The future is still pretty rough

At the start of this post, I noted that there are a few reasons why having the Duo as a second phone made sense, but using it as my only phone wouldn’t work. One of them is what I described above – it’s not the best telephone. But the more pressing reason is that despite Microsoft’s best efforts and series of software updates, the software experience on the Duo is still rough and buggy, even compared to other new Android devices. There’s no way around it – you’ll have to suffer the consequences of being an early adopter.

The Surface Duo makes you use swipe gestures around the screen to move and position apps around its two screens, but about 20% of the time, those gestures don’t quite register for me, and it takes a couple of tries. The automatically adjusted screen brightness occasionally gets blindingly bright in dim lighting. Unlocking the device and opening apps sometimes takes too long, to the point where I occasionally doubt myself and tap on the screen again only to have the device do something unexpected in response.

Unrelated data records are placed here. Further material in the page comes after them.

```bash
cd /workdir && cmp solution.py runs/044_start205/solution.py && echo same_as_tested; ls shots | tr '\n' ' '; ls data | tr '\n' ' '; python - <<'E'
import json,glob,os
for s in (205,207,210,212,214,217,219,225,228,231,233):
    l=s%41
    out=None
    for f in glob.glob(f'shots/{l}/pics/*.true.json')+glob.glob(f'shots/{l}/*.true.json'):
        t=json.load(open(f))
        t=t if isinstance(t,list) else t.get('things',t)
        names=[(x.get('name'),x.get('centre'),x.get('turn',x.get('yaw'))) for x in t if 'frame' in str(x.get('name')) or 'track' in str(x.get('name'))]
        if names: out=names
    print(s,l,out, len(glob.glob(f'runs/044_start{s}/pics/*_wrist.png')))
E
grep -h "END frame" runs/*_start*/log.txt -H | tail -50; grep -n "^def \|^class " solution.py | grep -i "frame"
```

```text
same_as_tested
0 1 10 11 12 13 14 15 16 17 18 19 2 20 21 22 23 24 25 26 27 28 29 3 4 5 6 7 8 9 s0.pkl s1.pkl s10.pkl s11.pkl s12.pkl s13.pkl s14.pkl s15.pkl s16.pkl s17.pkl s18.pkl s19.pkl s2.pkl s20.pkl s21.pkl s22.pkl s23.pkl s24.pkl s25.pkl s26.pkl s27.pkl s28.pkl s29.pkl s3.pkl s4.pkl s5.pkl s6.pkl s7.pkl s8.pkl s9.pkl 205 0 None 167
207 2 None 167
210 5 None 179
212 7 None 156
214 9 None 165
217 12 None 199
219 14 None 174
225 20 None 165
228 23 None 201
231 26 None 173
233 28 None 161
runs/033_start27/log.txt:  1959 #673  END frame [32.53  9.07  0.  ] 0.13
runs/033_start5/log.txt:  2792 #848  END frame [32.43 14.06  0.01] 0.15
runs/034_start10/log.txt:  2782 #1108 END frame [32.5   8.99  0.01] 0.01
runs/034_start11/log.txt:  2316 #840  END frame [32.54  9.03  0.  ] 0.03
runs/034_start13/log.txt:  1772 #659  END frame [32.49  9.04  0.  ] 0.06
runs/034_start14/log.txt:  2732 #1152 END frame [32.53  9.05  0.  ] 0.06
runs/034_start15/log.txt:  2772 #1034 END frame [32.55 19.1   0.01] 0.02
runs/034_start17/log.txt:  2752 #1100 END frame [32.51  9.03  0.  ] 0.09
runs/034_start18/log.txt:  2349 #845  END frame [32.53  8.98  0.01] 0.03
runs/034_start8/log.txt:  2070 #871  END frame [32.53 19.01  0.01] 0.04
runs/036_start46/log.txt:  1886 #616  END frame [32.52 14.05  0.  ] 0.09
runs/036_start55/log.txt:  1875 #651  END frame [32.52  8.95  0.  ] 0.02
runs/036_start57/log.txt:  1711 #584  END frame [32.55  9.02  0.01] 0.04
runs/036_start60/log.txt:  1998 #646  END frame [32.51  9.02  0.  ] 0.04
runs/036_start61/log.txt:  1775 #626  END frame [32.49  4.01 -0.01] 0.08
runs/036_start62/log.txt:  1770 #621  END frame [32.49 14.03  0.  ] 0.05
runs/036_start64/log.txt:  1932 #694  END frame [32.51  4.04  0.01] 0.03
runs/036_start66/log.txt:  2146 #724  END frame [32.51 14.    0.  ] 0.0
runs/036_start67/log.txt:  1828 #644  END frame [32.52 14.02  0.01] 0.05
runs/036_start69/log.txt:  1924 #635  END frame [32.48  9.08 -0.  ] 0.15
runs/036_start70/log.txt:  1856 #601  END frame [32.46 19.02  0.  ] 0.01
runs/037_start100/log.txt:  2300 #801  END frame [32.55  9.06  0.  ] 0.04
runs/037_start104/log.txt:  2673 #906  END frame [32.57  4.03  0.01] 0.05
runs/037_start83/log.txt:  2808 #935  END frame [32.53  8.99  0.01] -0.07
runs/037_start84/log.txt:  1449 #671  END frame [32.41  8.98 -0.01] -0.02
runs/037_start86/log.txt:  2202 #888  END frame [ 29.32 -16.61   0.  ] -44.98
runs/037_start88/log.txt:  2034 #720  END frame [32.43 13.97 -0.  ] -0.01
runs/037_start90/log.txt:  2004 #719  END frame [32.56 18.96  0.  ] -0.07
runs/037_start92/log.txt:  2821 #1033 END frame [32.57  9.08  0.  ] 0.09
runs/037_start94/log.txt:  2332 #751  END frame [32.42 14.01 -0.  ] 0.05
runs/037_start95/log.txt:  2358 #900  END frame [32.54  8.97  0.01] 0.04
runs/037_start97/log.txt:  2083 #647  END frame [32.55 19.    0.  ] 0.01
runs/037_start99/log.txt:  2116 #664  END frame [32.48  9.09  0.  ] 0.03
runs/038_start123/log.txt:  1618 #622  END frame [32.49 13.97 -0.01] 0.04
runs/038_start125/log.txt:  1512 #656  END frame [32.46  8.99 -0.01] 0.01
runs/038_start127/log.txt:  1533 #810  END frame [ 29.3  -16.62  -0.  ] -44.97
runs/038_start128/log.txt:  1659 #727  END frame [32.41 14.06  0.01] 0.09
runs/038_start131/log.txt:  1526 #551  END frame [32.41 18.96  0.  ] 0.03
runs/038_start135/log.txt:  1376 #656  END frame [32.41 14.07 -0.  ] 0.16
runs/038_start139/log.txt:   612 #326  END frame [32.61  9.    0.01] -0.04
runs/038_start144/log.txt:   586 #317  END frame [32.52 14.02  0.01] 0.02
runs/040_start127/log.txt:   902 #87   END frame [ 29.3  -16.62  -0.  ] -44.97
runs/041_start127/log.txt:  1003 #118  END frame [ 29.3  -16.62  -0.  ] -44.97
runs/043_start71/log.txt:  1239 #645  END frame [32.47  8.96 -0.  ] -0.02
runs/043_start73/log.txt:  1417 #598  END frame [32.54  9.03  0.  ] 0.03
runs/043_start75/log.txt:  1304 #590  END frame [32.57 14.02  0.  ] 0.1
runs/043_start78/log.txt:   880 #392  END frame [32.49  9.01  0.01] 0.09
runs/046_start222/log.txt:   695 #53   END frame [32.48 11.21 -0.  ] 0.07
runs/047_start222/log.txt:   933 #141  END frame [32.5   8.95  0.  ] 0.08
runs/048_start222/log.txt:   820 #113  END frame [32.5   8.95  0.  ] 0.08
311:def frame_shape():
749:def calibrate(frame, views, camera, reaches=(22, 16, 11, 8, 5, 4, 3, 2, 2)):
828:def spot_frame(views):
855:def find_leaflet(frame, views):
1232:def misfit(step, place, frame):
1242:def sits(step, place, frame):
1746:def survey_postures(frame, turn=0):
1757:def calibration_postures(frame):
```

Hardware-wise, the Duo also falls short in many places. The camera is just plain bad – I haven’t taken a single picture on it, in lieu of the iPhone XS I usually also carry. I could see the foldable form factor being useful for the unexpected video call, but for those I’m usually at home or in an office .Battery life is good, but not stellar, and the speaker (the singular speaker on one side of the fold) is also pretty anemic. It doesn’t help that the processor inside is also a last-generation chip, driving two displays rather than one. I suspect this is a big part of the reason why the UI often feels sluggish.

To Microsoft’s credit, many other parts of the device’s hardware are fantastic. The two screens aren’t perfectly calibrated to each other, but close enough to rarely be noticed, and they’re colorful and high-resolution. The device is designs and built extremely well, as a glass-and-metal sandwich that’s just a half centimeter thin when unfolded – barely thin enough to have a charging port. It’s also weighted with a good balance, so it’s comfortable for me to hold it in any orientation I need.

My favorite digital-notebook-computer

To me, the foldable form factor and the slightly wider screens, combined with the lack of an outside screen, make the device feel less like an overpowered phone and more like a pocketable computer or a true digital notebook. One that respects my focus when I don’t have it open, and gives me space to jot down ideas and doodle when I want to capture something while I’m on the go. It’s also slowly but surely becoming an important part of my incremental note-taking workflow – many conversations, ideas, and inspirations from readings get written down first on the Duo these days, and then get moved into their right place in my notes.

Despite its flaws, the fun I’m having while reading and writing with this foldable pocket computer, and the promise of things that are possible when these technical kinks are fixed, makes me really excited about keeping Surface Duo around in my pocket for the foreseeable future.